Sunday, January 20, 2008

Global Warmthing Kult means never having to say you're sorry

Biggest Antarctic eruption in 10,000 years.

Nothing penetrates the depleted uranium hull of these people's brains. Nothing.

Listen to this.

"We believe this was the biggest eruption in Antarctica during the last 10,000 years," BAS' Hugh Corr says.

"It blew a substantial hole in the icesheet and generated a plume of ash and gas that rose around 12 kms (eight miles) into the air."

The eruption occurred close to the massive Pine Island Glacier, an area where movement of glacial ice towards the sea has been accelerating alarmingly in recent decades.

"It may be possible that heat from the volcano has caused some of that acceleration," says BAS professor David Vaughan, who stresses though that global warming is by far the greater likelier cause. (?!?!?!?!?!?!?!?)

Volcanic heat "cannot explain the more widespread thinning of West Antarctic glaciers that together are contributing nearly 0.2mm (0.008 of an inch) per year to sea-level rise," he adds.

"This wider change most probably has its origin in warming ocean waters."

Self-parody.
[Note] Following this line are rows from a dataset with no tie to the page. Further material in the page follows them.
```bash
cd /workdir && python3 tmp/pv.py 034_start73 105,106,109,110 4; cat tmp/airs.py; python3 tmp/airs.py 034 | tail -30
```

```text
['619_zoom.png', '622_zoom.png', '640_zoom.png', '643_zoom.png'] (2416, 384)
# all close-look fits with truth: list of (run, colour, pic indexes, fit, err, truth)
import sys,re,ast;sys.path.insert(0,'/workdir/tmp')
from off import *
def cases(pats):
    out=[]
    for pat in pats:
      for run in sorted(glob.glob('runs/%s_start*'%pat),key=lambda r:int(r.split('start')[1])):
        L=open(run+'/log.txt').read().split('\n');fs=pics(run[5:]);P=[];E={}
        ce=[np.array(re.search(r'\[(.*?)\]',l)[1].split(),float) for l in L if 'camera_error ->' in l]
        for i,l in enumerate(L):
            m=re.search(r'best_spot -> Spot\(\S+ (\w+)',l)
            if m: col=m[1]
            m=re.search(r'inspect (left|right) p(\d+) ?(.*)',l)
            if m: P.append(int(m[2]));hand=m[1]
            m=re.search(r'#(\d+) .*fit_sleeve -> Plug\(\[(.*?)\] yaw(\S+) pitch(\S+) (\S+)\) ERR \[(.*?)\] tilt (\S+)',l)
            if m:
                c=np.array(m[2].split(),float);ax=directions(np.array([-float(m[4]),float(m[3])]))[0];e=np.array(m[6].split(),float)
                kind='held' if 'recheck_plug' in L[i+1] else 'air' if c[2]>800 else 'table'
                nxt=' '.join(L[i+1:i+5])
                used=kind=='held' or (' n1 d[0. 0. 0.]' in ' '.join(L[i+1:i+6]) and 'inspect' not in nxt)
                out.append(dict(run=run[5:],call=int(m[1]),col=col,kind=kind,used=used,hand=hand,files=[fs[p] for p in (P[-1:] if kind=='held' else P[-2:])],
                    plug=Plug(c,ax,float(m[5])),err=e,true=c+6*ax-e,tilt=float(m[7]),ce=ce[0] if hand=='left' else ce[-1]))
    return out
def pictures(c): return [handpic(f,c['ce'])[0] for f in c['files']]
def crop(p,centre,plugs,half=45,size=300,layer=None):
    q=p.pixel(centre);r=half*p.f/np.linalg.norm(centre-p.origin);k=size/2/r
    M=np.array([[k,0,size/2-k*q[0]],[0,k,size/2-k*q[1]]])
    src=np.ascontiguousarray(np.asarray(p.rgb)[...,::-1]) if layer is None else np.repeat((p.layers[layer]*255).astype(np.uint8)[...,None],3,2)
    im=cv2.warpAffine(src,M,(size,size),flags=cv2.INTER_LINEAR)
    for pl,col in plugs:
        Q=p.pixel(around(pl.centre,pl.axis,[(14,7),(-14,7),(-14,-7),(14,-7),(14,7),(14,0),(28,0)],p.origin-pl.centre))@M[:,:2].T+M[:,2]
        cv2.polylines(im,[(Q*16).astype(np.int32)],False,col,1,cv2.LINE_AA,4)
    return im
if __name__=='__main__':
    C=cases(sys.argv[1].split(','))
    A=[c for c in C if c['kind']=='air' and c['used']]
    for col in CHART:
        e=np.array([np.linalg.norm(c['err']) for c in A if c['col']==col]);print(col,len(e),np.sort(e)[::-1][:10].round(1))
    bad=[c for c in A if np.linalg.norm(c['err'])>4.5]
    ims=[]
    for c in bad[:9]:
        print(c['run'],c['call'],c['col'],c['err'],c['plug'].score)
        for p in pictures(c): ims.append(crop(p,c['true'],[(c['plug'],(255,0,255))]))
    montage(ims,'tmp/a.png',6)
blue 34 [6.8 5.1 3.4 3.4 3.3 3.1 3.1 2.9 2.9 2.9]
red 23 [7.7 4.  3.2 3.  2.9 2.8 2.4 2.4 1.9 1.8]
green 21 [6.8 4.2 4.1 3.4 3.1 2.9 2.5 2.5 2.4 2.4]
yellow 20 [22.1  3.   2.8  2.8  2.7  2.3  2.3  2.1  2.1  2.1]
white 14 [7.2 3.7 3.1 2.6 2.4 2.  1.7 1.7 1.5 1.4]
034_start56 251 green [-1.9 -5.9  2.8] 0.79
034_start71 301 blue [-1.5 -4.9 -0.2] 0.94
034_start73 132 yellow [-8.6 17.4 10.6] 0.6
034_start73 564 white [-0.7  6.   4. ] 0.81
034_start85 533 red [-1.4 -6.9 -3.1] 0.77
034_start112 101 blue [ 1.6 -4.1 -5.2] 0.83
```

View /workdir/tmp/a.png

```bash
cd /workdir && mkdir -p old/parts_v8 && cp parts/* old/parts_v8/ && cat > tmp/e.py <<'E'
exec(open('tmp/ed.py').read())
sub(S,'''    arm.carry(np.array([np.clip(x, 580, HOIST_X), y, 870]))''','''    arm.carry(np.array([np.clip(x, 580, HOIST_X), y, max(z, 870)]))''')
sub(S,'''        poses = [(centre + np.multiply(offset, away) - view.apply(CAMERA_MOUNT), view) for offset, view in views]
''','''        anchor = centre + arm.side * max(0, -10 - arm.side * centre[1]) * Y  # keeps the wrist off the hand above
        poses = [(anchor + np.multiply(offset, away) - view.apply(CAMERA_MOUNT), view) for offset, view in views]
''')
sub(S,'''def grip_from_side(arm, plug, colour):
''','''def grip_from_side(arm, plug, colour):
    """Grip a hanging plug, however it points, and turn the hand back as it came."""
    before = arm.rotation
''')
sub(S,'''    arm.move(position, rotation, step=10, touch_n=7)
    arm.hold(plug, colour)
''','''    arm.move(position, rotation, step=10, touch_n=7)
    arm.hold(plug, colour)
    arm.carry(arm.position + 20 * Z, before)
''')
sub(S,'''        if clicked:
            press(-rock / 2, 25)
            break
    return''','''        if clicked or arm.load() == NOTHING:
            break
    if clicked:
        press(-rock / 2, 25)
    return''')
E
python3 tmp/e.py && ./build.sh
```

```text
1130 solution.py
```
This person is too slow and feebleminded to be doing this kind of work. I should be doing his job. Anybody with deductive powers that weak doesn't have the brains to be drawing any conclusions of any kind, certainly not disseminating them either.

Volcanic heat can explain anything it feels like explaining. Volcanic heat could cook this planet like a microwave oven from the inside anytime it wanted to. Contrast with decomposing baby nappies.

What if warming ocean waters are themselves caused by volcanism? That means that this guy's entire life going back to the day he was born is a joke.